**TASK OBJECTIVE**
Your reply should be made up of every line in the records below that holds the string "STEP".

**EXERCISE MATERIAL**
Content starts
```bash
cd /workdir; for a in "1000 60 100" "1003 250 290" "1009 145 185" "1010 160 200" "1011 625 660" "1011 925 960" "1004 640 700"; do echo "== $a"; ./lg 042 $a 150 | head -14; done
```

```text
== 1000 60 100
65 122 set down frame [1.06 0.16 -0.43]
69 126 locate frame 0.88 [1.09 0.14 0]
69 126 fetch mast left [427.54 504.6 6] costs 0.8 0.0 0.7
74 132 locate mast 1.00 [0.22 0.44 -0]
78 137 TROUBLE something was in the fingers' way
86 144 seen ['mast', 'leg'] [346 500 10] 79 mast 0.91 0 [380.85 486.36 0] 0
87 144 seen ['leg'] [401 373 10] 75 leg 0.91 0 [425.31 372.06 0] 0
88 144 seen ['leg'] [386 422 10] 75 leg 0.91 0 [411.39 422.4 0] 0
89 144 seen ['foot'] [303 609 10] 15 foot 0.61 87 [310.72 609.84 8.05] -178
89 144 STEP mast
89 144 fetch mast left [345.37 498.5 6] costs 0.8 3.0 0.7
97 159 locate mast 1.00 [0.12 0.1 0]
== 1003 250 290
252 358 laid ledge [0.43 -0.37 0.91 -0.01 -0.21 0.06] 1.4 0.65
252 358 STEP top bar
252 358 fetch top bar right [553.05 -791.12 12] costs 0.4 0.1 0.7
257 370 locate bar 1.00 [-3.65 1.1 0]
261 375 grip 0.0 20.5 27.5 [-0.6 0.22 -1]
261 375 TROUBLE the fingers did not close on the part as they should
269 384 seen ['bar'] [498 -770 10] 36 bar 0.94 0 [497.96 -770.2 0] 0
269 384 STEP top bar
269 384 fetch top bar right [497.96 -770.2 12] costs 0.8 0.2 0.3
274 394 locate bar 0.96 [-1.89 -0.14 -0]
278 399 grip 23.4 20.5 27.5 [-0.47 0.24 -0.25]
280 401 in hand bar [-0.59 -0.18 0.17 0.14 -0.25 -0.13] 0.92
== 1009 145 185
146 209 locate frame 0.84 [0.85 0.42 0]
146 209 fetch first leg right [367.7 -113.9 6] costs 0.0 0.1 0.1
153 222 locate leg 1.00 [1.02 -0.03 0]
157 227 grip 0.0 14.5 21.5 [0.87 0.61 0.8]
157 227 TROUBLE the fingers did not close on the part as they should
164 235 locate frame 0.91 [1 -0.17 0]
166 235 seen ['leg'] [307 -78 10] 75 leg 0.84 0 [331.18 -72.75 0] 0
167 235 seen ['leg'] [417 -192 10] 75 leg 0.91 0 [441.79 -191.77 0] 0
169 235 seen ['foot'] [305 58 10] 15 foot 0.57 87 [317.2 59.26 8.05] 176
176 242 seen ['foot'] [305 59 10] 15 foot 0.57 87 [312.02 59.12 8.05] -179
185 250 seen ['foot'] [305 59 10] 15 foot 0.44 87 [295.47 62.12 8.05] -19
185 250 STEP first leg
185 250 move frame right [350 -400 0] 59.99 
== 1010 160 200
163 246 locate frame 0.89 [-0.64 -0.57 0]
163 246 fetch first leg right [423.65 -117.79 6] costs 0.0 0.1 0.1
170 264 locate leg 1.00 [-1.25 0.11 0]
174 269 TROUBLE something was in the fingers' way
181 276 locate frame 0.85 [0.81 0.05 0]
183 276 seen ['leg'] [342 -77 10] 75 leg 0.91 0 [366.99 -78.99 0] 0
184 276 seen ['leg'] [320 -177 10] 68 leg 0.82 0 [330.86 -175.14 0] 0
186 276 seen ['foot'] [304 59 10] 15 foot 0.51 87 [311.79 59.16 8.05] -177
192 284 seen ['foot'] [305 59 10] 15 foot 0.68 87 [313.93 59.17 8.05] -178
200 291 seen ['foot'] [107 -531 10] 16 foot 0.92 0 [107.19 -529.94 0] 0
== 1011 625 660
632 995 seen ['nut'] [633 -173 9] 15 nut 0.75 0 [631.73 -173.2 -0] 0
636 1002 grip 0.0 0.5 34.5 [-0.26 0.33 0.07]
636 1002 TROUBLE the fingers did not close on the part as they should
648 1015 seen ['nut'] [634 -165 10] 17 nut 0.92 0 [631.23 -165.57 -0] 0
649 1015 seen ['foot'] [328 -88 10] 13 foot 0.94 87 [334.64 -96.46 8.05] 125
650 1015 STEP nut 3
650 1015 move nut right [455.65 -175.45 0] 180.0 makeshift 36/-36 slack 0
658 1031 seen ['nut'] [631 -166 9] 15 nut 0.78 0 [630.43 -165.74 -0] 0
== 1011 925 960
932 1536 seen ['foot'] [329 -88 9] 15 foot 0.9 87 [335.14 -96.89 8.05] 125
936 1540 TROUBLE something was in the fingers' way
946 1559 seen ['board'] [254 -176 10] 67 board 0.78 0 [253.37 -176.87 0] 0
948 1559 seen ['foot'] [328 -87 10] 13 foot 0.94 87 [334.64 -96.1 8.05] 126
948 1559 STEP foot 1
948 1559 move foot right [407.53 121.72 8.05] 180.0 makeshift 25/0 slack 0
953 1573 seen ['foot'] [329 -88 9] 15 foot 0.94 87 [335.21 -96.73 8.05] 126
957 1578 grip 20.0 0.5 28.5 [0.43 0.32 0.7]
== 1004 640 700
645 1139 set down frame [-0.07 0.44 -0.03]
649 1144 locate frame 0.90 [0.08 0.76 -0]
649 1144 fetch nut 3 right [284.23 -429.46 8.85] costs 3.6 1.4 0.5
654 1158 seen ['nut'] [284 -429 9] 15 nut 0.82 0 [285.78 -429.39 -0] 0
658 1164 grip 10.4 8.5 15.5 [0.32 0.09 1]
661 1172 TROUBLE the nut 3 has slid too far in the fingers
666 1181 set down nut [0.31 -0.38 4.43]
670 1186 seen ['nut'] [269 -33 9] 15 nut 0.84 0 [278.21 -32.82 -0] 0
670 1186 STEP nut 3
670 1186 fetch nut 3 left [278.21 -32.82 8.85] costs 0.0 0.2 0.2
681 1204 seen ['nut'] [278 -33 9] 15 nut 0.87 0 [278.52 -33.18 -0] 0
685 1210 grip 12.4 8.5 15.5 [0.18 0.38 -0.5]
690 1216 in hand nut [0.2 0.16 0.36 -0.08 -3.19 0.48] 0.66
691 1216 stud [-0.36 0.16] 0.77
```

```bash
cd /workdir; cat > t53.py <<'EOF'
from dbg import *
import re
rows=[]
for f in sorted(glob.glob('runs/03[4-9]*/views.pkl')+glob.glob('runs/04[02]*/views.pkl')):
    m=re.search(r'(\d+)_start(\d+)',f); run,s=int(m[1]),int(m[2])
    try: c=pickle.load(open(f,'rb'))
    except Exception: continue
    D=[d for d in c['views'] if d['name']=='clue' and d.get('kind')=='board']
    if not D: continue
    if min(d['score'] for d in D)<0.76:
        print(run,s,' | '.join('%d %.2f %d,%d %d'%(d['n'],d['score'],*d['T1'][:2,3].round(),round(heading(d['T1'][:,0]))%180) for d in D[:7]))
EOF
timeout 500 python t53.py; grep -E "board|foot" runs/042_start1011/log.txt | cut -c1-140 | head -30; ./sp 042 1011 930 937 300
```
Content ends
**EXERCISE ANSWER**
89 144 STEP mast
252 358 STEP top bar
269 384 STEP top bar
185 250 STEP first leg
650 1015 STEP nut 3
948 1559 STEP foot 1
670 1186 STEP nut 3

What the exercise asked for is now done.